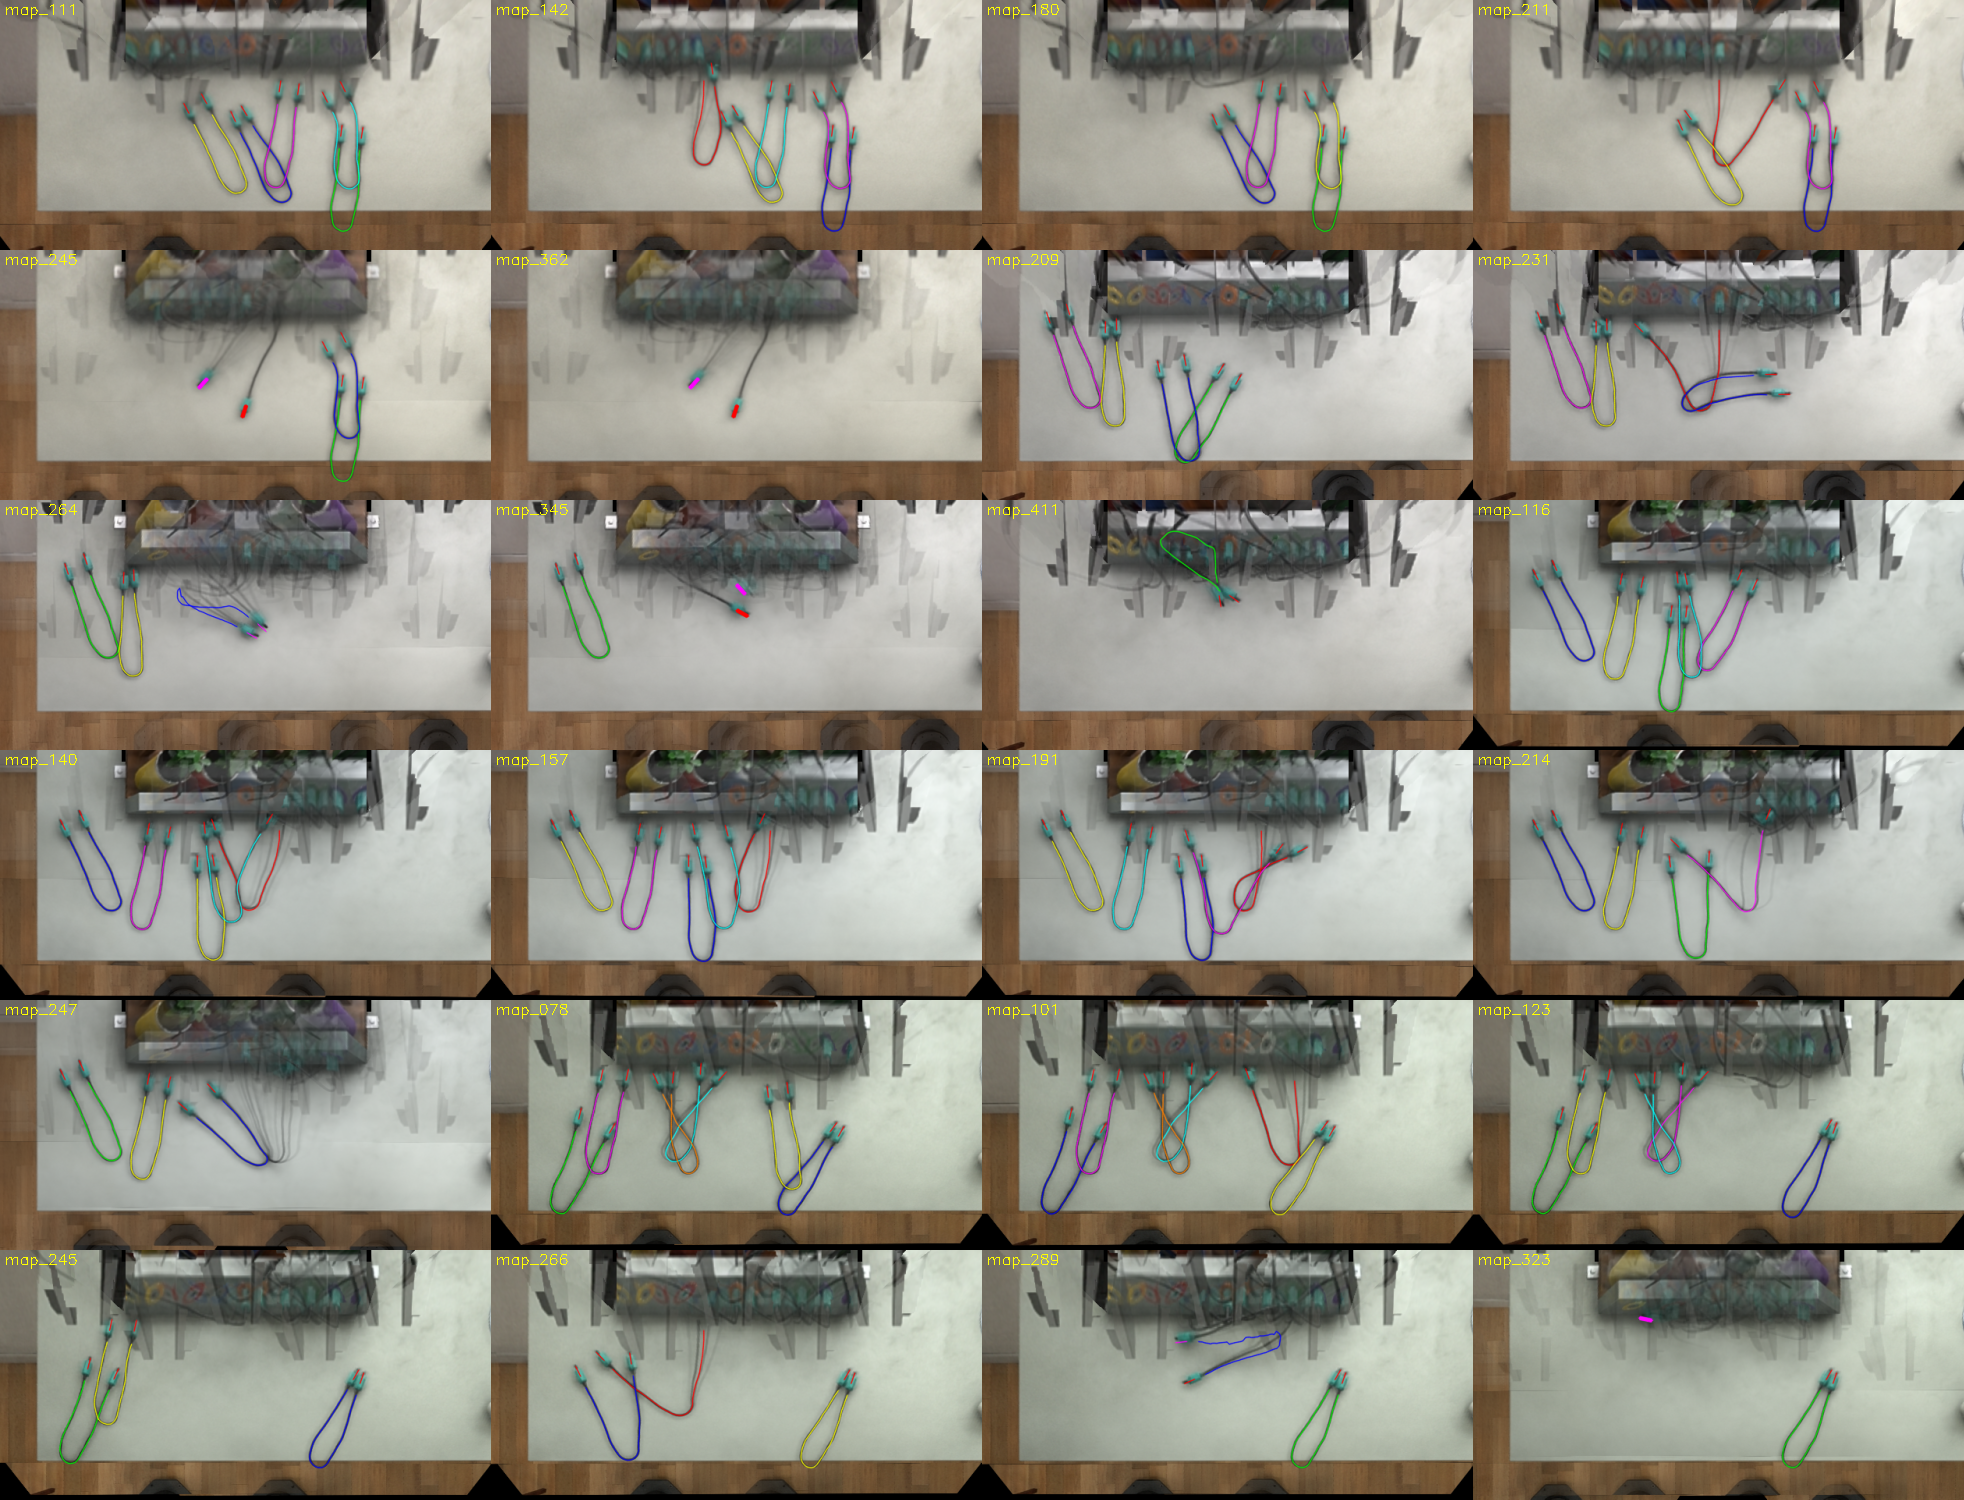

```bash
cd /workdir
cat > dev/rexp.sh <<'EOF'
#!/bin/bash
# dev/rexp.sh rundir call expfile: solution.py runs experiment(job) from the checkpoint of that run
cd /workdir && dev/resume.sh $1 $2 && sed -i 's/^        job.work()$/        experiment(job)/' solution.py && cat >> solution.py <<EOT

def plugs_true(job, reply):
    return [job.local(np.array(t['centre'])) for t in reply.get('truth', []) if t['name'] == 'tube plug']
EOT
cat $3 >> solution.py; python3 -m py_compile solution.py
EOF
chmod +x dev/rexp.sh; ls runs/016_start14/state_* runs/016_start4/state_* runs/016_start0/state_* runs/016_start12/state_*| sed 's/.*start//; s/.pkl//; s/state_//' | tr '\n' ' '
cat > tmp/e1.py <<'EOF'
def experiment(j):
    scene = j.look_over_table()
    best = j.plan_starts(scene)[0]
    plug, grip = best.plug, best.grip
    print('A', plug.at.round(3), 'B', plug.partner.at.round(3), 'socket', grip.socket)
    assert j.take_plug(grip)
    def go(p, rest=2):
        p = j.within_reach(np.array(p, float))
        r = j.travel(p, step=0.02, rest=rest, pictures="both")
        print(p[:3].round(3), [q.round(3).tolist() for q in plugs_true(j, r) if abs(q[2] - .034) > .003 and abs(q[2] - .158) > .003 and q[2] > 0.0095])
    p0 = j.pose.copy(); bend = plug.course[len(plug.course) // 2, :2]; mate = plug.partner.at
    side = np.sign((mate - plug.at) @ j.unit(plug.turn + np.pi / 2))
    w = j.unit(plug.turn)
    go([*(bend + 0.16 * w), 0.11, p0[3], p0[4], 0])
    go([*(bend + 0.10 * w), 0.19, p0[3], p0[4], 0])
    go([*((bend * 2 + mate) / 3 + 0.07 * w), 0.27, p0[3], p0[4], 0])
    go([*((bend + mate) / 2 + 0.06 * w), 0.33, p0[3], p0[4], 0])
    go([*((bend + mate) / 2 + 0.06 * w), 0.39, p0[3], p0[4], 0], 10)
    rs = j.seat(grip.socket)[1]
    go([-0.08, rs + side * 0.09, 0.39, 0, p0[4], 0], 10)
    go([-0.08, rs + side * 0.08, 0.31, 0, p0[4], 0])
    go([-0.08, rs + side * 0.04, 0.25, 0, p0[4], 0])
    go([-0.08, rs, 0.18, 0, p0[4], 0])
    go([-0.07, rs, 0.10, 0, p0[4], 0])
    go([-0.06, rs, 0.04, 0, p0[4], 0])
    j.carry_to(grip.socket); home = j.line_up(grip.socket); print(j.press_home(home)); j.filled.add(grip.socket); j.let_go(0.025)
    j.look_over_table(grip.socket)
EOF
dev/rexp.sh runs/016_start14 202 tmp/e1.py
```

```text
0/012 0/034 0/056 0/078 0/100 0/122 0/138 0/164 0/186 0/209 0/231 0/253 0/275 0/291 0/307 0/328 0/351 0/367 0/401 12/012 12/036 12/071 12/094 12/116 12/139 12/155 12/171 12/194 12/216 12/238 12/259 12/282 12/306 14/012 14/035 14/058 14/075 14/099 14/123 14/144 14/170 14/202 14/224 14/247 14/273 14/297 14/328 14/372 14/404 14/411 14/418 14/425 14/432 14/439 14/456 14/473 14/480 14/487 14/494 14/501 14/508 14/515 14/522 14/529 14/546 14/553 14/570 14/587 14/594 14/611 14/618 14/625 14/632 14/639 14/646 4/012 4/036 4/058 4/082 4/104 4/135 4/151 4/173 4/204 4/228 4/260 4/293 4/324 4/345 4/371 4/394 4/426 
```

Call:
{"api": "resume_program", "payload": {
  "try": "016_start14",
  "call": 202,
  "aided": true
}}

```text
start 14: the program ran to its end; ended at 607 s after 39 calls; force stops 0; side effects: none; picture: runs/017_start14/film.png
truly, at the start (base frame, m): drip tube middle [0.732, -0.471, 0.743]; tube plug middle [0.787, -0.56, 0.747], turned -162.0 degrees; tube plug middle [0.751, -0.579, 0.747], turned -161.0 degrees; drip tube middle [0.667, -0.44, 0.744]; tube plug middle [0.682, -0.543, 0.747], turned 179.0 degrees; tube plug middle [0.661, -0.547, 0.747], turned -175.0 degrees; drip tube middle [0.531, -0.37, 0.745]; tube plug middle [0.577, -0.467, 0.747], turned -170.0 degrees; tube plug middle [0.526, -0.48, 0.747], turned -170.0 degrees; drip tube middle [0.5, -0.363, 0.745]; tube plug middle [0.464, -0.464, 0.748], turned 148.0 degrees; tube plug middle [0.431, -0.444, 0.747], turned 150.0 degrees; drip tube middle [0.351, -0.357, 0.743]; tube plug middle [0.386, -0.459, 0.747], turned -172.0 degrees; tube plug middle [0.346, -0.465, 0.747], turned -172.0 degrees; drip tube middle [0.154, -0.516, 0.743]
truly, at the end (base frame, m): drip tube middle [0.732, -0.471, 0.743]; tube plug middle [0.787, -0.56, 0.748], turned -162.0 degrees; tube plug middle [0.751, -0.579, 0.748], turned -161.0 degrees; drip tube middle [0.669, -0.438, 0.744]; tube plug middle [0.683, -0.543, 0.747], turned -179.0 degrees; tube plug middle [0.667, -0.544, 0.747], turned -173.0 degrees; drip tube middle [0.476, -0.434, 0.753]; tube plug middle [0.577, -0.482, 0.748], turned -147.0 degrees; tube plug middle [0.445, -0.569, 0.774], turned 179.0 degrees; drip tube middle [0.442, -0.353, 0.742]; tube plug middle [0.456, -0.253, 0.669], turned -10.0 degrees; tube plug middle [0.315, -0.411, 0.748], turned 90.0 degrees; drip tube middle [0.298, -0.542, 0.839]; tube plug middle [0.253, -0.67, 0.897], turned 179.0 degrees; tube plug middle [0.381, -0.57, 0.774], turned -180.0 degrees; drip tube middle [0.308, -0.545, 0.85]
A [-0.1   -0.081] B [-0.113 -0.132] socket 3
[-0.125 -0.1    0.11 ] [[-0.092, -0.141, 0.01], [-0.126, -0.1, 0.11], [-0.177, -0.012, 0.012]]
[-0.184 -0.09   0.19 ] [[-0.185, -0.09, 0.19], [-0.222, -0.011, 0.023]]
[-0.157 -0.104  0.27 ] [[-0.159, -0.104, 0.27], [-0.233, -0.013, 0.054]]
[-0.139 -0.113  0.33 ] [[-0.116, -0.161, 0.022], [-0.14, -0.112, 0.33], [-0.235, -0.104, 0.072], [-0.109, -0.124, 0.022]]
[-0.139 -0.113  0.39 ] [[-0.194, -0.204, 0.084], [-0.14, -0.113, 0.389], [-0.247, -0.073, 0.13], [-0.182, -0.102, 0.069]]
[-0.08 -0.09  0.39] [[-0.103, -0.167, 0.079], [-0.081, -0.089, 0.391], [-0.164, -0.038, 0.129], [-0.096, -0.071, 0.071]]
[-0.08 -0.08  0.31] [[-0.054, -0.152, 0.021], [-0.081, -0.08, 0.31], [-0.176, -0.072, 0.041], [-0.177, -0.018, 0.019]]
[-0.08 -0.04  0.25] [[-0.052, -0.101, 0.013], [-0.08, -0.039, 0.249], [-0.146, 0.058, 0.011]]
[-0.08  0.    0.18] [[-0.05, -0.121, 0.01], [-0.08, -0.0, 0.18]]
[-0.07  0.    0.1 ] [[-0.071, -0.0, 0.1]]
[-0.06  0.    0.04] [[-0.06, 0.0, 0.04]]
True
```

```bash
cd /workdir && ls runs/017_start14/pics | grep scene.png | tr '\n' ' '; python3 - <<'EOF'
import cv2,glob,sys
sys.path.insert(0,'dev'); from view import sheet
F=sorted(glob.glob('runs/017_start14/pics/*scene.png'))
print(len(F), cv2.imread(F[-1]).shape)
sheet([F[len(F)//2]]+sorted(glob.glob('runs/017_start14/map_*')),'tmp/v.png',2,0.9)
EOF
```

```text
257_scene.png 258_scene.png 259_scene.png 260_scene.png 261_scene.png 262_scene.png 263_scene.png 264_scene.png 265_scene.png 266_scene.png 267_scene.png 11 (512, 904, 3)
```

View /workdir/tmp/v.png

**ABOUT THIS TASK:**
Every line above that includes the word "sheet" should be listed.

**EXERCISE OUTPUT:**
sys.path.insert(0,'dev'); from view import sheet
sheet([F[len(F)//2]]+sorted(glob.glob('runs/017_start14/map_*')),'tmp/v.png',2,0.9)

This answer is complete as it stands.